By - Kulin Dave on April 1, 2019
In 2018, The Securities and Exchange Board of India (SEBI) not only approved a host of recommendations made by the Kotak Committee on Corporate Governance (Kotak Committee), but also gave these recommendations the required regulatory propulsion by notifying the Securities and Exchange Board of India (Listing Obligations and Disclosure Requirements) (Amendment) Regulations, 2018.
From today, a slew of these amendments (Amendments) will come into effect and all listed entities will be required to ensure their readiness in terms of implementation and compliance.
The majority of the Amendments are dedicated to boards and their schemes. To achieve the twin objectives of stopping directors dividing their attention and time amongst too many stakeholders, and increasing the diversity of each board, the Amendments will now place restrictions on the maximum number of directorships (independent and otherwise) that each director can hold in a listed entity.
An additional layer of scrutiny has been added for independent directors, which requires such directors to make declarations to the board on an ongoing basis regarding their independence, and the board to formulate a policy for evaluating the performance of all independent directors. The compliance requirements stretch even after the resignation by an independent director – the board is now required to disclose to stock exchanges the why as well as the whenregarding the resignation of the independent director.
The Amendments also talks about managerial remuneration. As a result, for every year in which the annual remuneration payable to a single non-executive director exceeds 50% of the total remuneration payable to all non-executive directors, shareholders’ approval will be required.

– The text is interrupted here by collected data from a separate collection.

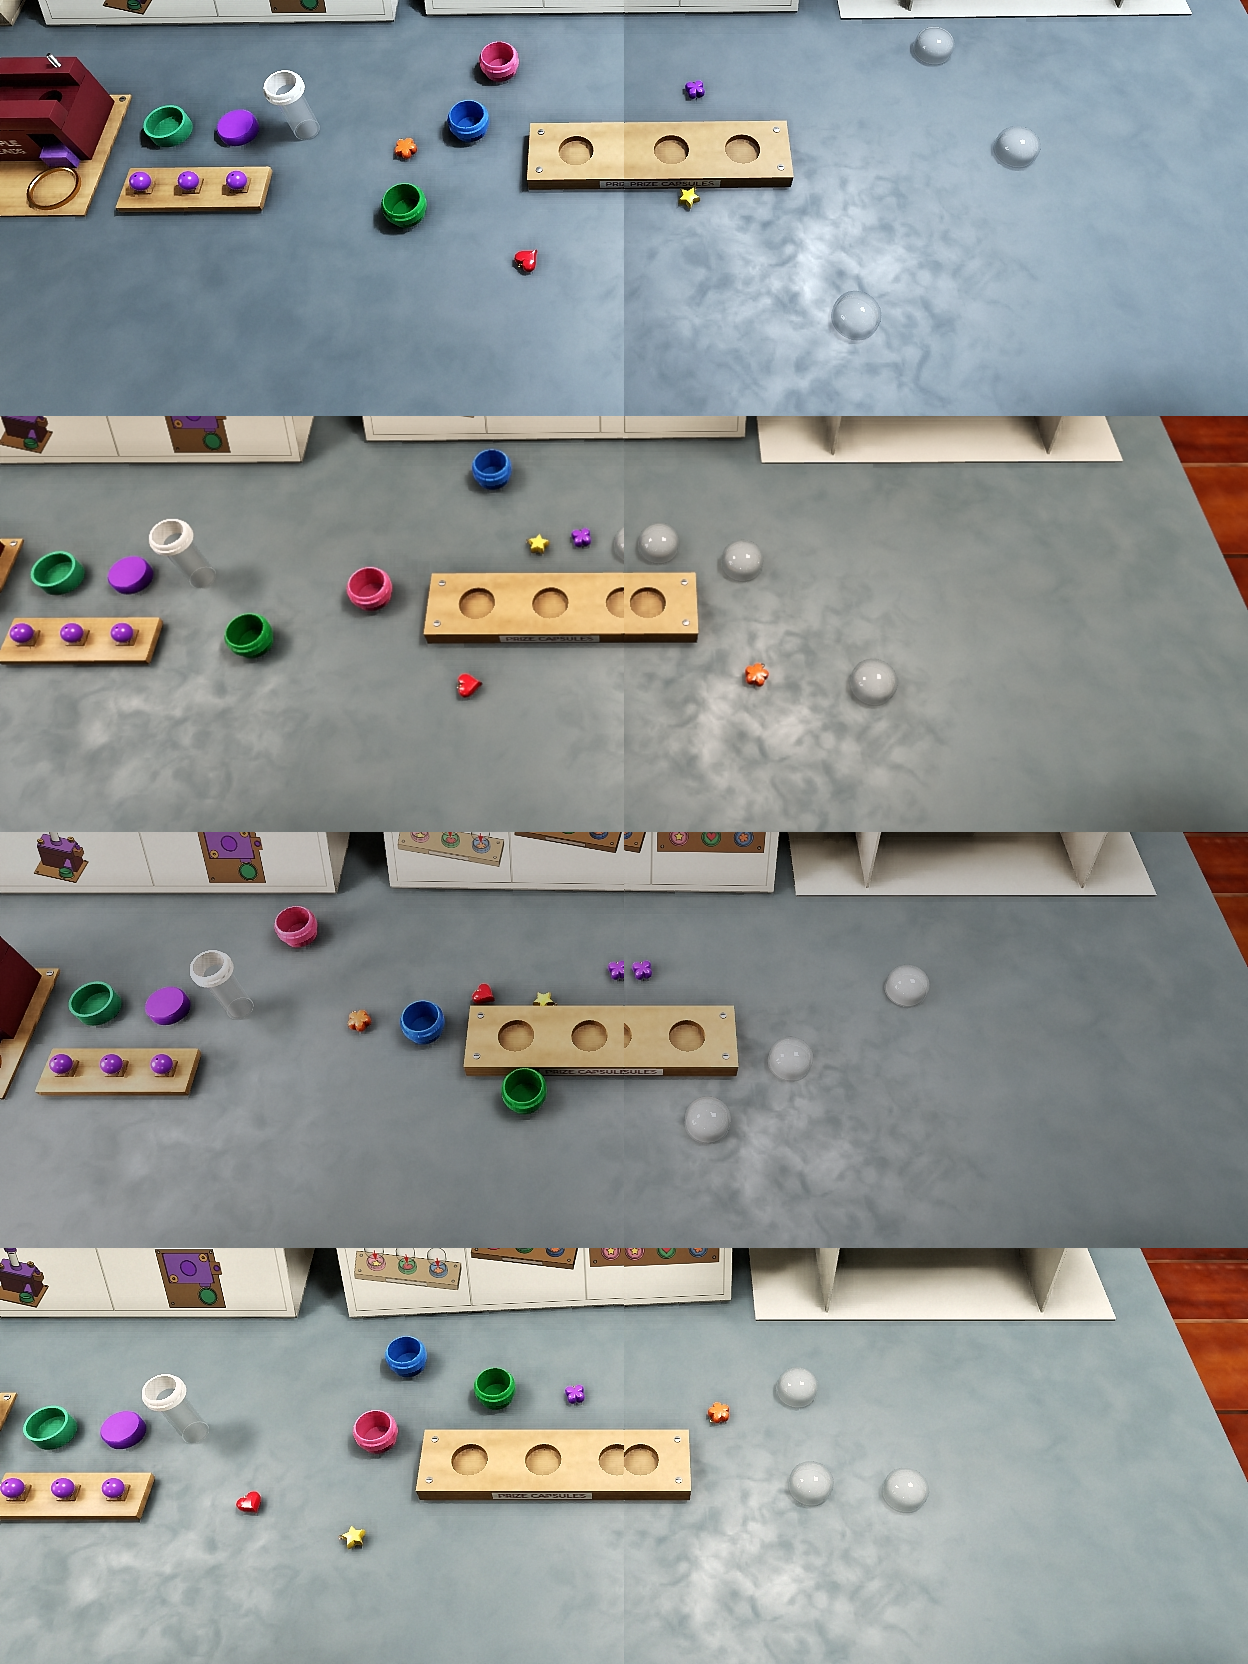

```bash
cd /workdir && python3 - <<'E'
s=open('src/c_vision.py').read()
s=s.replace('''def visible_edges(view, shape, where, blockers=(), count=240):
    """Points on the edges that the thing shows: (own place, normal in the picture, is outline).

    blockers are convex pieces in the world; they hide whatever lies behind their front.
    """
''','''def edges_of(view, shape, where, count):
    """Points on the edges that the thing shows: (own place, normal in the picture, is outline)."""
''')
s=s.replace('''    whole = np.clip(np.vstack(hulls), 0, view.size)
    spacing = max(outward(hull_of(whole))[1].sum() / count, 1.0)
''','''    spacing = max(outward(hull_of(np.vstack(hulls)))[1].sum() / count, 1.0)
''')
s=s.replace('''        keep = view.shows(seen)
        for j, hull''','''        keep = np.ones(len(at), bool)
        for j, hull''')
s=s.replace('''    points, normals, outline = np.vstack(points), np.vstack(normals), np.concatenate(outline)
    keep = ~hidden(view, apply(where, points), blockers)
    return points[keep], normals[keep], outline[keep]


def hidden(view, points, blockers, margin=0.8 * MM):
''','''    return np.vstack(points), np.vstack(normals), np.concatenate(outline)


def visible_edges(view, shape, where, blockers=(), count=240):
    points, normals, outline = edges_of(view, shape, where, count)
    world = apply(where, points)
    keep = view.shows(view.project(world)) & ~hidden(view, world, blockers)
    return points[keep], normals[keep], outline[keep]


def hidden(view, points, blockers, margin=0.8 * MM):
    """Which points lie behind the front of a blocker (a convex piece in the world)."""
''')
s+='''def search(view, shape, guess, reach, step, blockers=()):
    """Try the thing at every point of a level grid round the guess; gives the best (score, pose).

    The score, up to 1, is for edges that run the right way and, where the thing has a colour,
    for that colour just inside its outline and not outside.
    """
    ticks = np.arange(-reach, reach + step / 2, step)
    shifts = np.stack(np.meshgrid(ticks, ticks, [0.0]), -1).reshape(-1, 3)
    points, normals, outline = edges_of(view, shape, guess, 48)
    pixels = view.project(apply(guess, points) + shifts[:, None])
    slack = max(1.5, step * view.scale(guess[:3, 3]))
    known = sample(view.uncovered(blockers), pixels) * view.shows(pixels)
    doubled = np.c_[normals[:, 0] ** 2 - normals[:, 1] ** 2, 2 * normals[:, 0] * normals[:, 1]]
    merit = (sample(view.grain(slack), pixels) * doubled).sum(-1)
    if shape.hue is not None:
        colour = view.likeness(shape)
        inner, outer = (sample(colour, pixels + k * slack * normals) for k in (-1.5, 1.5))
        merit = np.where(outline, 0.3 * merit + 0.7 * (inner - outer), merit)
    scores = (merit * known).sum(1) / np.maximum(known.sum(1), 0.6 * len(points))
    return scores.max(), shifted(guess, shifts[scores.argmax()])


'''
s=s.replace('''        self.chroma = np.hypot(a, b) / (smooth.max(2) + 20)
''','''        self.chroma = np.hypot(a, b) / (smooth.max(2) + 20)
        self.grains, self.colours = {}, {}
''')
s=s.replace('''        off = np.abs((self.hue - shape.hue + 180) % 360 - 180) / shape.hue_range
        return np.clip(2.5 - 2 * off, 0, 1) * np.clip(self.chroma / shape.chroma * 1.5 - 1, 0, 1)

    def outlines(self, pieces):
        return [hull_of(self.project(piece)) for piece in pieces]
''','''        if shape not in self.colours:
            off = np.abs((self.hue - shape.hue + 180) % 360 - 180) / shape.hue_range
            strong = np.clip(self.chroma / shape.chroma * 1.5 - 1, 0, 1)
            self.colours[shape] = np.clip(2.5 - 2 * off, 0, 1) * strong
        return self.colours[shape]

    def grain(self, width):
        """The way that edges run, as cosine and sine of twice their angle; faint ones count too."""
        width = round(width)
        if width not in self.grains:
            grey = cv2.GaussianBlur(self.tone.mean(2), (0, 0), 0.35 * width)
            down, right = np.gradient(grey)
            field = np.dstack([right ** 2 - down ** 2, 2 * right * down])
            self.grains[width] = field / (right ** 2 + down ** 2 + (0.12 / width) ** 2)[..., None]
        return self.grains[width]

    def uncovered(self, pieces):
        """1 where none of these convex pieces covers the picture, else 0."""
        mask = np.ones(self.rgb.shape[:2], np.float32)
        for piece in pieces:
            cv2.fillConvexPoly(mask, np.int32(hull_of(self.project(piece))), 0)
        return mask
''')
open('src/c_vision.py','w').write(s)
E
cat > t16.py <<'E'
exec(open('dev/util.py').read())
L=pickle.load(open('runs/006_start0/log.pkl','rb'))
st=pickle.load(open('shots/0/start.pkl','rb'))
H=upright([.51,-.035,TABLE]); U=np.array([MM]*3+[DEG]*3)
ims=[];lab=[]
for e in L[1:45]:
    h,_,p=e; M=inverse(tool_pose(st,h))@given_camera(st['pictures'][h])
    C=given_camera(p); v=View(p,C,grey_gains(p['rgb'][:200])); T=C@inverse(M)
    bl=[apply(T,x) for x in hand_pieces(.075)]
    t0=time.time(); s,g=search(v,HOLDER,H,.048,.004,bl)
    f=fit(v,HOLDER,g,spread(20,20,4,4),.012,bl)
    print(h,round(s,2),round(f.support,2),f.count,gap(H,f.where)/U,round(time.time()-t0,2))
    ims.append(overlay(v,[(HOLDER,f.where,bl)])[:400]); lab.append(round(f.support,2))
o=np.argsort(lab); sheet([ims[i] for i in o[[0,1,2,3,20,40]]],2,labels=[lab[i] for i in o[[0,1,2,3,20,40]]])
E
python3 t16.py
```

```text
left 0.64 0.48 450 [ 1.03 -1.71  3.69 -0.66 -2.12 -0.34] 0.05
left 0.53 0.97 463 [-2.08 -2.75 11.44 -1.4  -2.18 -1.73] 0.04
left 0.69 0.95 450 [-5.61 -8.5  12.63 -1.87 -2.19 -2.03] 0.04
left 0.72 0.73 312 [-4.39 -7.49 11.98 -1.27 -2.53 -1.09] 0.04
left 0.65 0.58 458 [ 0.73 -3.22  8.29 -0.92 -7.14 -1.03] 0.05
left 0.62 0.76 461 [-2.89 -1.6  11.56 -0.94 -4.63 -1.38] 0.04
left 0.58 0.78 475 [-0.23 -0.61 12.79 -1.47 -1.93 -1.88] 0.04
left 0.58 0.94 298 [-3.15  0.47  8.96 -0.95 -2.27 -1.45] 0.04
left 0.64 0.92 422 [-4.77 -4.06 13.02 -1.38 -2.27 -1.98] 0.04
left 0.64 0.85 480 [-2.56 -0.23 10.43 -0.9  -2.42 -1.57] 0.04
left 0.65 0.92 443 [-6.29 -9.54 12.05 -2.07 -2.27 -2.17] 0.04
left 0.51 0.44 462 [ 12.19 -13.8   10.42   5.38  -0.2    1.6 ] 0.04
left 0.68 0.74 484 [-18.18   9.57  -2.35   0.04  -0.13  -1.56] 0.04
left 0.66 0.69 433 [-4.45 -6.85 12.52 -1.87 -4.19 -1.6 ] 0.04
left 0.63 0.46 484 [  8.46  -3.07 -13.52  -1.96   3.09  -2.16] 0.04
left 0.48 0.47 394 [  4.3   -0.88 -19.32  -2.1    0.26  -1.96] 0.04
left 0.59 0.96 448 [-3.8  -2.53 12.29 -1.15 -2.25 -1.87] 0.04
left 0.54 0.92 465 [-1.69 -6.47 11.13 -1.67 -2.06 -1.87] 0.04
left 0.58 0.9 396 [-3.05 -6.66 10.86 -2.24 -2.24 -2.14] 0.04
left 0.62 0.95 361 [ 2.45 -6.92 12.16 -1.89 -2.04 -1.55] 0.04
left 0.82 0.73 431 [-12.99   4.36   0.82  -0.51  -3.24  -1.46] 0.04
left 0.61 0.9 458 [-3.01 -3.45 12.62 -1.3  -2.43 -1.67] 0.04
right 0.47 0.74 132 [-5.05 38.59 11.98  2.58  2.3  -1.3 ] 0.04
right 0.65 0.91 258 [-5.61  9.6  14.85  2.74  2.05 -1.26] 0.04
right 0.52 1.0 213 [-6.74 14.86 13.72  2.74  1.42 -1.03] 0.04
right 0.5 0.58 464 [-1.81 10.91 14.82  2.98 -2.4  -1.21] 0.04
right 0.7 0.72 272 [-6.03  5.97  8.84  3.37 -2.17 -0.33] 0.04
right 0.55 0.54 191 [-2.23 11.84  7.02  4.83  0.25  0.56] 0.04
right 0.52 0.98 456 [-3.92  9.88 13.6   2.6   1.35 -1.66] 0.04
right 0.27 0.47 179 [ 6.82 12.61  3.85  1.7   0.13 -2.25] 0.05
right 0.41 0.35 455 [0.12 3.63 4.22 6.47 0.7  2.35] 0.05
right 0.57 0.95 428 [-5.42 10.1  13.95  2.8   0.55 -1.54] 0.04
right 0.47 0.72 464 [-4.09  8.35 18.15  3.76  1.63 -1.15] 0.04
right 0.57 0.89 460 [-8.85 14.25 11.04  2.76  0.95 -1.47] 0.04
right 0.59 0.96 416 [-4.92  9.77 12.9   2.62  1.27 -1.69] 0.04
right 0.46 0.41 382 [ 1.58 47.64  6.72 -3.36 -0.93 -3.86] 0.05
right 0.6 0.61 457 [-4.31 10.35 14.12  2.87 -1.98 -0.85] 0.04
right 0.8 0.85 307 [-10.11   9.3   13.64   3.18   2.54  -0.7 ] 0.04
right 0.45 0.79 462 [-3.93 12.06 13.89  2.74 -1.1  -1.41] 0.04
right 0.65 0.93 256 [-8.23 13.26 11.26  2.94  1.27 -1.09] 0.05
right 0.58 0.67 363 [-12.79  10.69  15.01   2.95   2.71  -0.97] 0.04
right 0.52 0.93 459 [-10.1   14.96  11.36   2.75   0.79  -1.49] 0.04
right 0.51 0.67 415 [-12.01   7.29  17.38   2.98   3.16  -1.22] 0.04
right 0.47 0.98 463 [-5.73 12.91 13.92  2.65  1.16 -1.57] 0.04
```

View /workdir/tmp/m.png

The Amendments also acknowledge the significance of board-level committees as well as senior management in the day-to-day operation and management of a company, and seek to regulate them appropriately. The roles and responsibilities of nomination and remuneration committees and stakeholder relationship committees are now expanded and better defined. On the other hand, expanding the scope of ‘senior management’ will now ensure that tools of corporate governance such as succession planning and code of conduct govern a wider array of employees.
The objective of SEBI remains simple – protection of investors’ interest. The same objective remains the running theme of the Kotak Committee recommendations and are reflected in the Amendments as well. A listed entity’s website – which will need to include a copy of the annual report, details of board/committee composition, code of conduct, policies, etc. under separate sections – will now be a mini-repository of information for any discerning investor.
Annual reports will also need to be e-mailed to shareholders’ registered IDs, and shall mandatorily include, amongst other matters, disclosures in relation to utilisation of funds, transactions with promoter/promoter groups, details of changes in key financial ratios, details of other directorships, a competence matrix of the board, credit ratings, and auditor fees. To sum up, post-Amendments, the shareholders will be afforded a wider and deeper view into the workings of their investee companies.
The Kotak Committee introduced some Amendments that corporations need to think through well, especially the large ones. For instance, what may at first appear to be minor typical changes – mandatory submission of quarterly results, limited review of consolidated entities, amended definition of material subsidiary (for certain select aspects only) and half yearly statement of cash flows – could potentially have wide-ranging implications on group structuring, audit & reporting, and costs.
Speaking of costs, another industry practice that will now become the regulatory norm applicable to all listed entities is the secretarial audit of the listed entities and its material unlisted Indian subsidiaries. The Amendments also specifically recognise the systemic impact that may result from any lapse of governance at large corporates, and as a result there are several changes that the top 100, 500 and 2,000 listed companies will have to adjust to.
By placing persons belong to the promoter group and holding a minimum stake within the definition of ‘related parties’, the Amendments have sought to subject hitherto unsupervised dealings amongst promoters, companies and their related entities and affiliates, to additional scrutiny at board and shareholder levels. To strengthen this, the Amendments also mandate that no related party shall vote on any related party transactions. Similarly, typical listed entities-promoter arrangements such as brand usage or royalty exceeding prescribed thresholds will now be deemed to be material related party transactions. The board, on the other hand, is required to formulate a policy for dealing with material related party transactions, and make bi-annual disclosures of related party transactions to the stock exchanges.
Another key change to be introduced by the Amendments on this aspect is the limit on fees/remuneration payable to executive directors who are part of a promoter group, and the requirement to obtain shareholders’ approval in case such thresholds are breached.